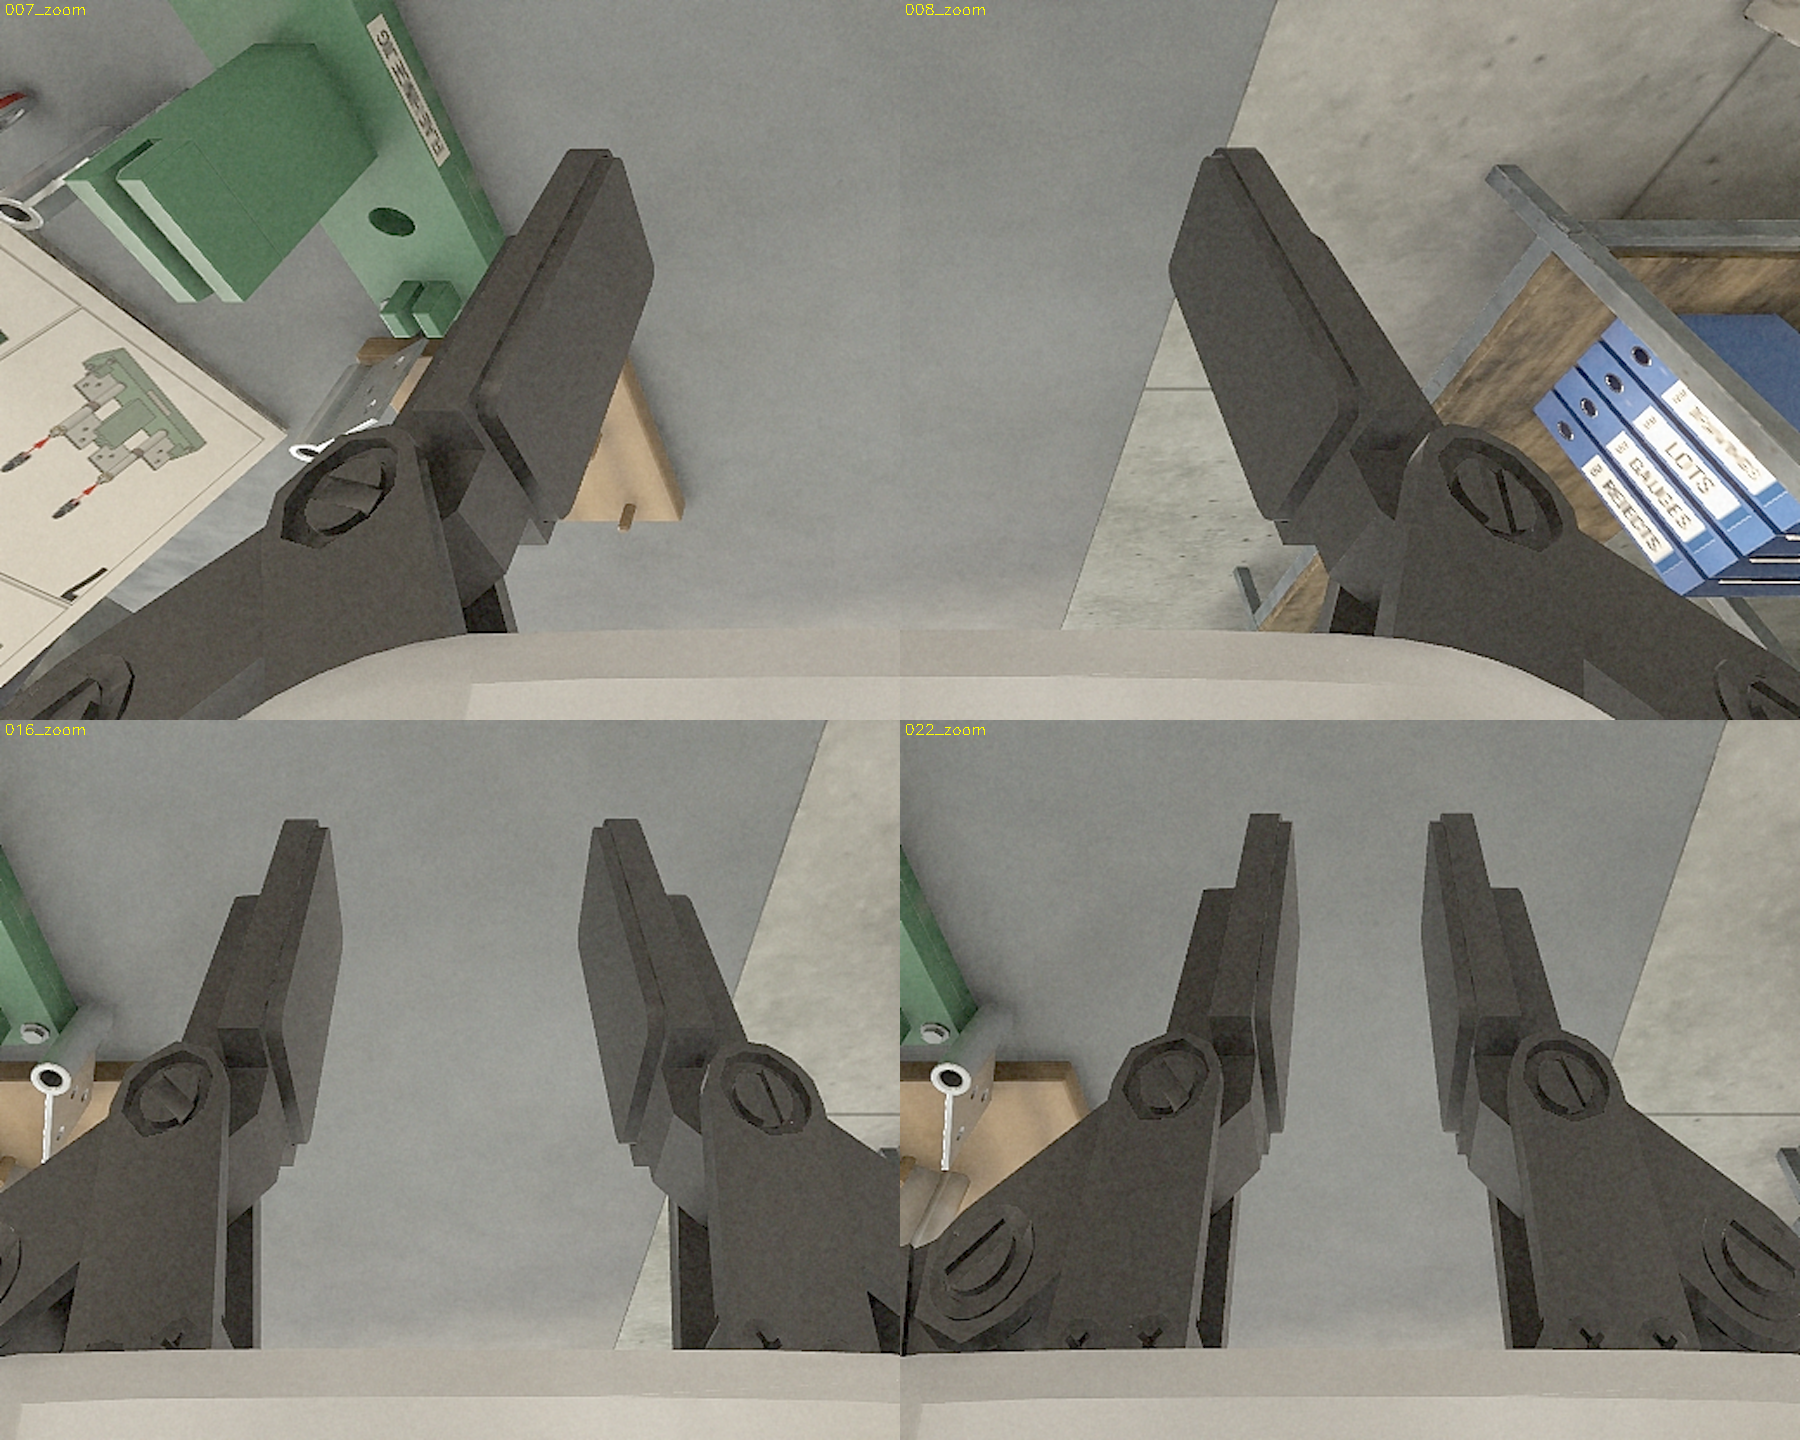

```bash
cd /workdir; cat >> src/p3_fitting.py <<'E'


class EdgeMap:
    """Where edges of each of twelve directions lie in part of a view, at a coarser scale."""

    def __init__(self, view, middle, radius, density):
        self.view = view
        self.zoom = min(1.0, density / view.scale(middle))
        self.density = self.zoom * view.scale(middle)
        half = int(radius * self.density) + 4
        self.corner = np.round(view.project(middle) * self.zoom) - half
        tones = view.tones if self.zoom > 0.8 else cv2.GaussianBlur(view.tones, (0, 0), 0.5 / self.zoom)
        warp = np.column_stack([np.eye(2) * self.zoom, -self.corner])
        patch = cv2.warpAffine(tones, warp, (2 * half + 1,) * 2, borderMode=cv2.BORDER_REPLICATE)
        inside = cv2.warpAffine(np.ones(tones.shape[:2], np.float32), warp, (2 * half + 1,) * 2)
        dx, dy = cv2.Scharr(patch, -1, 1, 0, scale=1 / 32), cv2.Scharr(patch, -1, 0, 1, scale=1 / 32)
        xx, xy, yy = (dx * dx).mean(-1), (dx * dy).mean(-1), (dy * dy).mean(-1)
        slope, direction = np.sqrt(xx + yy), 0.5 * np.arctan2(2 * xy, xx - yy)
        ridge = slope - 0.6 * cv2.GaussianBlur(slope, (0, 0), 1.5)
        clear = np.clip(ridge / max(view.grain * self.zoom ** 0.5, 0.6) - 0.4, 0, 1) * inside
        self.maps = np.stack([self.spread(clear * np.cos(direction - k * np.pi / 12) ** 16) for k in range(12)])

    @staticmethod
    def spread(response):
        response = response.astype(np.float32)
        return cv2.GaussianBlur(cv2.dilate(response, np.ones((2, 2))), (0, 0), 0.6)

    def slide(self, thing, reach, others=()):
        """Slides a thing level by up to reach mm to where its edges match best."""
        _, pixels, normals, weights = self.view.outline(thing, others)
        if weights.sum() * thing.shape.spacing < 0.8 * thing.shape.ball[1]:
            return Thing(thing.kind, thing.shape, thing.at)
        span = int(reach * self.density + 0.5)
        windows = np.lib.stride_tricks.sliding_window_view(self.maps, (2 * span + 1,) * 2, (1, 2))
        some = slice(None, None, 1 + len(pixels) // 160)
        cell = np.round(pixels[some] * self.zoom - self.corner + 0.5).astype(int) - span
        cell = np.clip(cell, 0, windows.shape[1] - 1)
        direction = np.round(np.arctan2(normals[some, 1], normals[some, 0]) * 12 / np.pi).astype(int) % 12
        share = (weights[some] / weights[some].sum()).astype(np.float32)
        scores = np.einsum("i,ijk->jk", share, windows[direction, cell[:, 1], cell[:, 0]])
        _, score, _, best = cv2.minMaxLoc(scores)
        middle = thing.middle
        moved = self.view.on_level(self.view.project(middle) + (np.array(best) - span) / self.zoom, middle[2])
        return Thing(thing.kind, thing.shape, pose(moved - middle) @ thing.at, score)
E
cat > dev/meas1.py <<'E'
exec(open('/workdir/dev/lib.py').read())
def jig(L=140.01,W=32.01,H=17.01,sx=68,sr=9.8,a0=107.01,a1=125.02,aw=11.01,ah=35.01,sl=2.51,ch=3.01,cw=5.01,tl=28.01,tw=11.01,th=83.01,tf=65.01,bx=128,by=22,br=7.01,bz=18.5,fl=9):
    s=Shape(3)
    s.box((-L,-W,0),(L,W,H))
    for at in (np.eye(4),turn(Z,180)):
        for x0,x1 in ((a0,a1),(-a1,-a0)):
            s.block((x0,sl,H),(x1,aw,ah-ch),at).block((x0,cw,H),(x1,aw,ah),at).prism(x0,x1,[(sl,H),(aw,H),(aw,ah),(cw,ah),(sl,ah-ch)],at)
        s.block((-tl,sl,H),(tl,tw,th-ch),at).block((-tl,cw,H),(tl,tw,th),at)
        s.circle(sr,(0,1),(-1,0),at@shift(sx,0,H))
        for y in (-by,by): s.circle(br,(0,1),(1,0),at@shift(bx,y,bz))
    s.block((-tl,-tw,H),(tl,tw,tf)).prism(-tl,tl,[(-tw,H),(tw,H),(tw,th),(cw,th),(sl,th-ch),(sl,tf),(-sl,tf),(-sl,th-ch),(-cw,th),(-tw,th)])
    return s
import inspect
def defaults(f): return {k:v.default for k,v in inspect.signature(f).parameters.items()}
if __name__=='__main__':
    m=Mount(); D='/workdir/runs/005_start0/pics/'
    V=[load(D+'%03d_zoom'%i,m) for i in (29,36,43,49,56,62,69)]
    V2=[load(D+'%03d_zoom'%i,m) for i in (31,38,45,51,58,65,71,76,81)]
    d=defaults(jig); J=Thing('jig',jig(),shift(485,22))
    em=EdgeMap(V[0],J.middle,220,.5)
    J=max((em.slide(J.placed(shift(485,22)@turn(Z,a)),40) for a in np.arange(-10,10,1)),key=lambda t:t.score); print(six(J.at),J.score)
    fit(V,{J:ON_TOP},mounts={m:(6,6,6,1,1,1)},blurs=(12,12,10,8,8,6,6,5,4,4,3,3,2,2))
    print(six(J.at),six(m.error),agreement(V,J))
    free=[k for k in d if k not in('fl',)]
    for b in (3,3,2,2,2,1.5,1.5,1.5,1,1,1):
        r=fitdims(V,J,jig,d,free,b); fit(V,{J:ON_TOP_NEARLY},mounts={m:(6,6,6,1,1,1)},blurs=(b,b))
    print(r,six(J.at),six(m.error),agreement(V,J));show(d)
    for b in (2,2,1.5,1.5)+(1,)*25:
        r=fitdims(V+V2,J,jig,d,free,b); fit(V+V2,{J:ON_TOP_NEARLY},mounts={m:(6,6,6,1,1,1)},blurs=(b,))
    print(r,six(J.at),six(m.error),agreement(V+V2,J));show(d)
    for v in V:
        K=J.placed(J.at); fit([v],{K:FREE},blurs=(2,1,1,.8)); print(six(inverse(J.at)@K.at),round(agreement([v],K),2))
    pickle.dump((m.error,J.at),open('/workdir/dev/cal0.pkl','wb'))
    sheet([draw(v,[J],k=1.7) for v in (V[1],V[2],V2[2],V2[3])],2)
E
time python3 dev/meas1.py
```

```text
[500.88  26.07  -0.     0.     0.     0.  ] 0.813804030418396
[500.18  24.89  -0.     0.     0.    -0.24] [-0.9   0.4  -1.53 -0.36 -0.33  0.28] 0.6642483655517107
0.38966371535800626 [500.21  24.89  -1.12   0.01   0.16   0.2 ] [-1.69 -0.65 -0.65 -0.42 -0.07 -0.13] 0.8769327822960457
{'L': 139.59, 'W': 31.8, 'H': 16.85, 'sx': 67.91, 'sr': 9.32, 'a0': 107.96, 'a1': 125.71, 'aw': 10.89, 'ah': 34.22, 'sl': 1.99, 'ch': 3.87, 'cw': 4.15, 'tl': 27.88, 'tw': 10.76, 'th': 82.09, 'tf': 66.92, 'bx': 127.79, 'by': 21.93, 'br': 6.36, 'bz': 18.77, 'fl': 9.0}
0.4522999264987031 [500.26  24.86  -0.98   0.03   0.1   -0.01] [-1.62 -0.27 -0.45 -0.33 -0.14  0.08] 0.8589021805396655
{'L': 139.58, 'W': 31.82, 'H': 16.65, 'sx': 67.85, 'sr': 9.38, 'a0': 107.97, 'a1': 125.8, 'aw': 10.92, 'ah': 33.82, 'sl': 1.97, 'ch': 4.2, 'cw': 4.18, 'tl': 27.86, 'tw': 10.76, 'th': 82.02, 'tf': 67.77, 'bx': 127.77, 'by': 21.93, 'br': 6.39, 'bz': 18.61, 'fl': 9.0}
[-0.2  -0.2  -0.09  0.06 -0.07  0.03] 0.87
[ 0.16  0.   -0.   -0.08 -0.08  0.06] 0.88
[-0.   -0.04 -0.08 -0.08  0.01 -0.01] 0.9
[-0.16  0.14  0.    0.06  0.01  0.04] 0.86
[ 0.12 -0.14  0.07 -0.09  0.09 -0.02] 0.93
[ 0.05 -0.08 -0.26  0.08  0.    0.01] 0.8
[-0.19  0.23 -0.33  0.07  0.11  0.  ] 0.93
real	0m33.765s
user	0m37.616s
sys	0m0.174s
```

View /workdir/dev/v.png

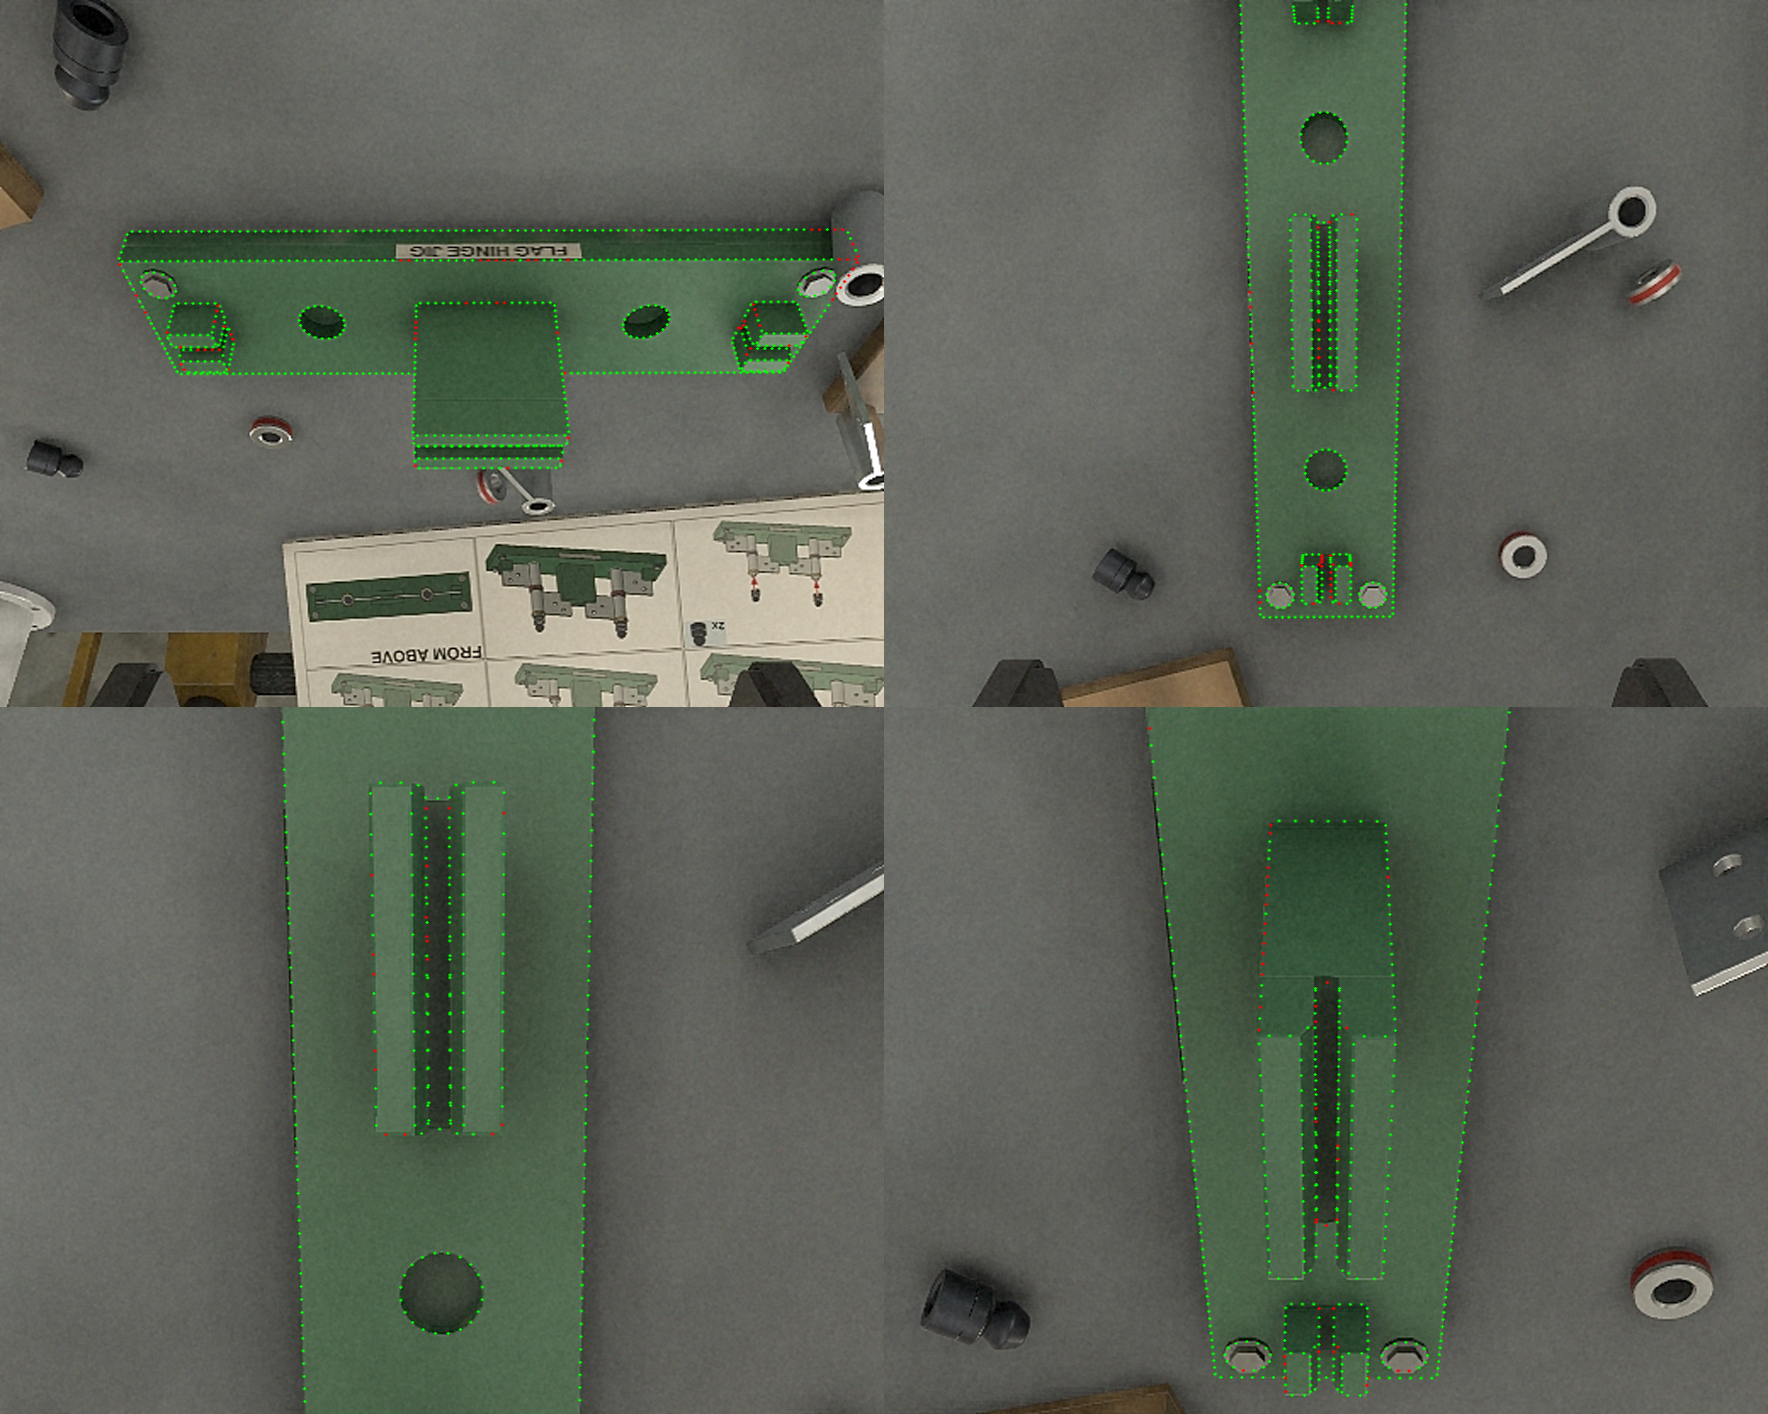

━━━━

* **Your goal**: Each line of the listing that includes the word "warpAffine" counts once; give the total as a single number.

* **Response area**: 2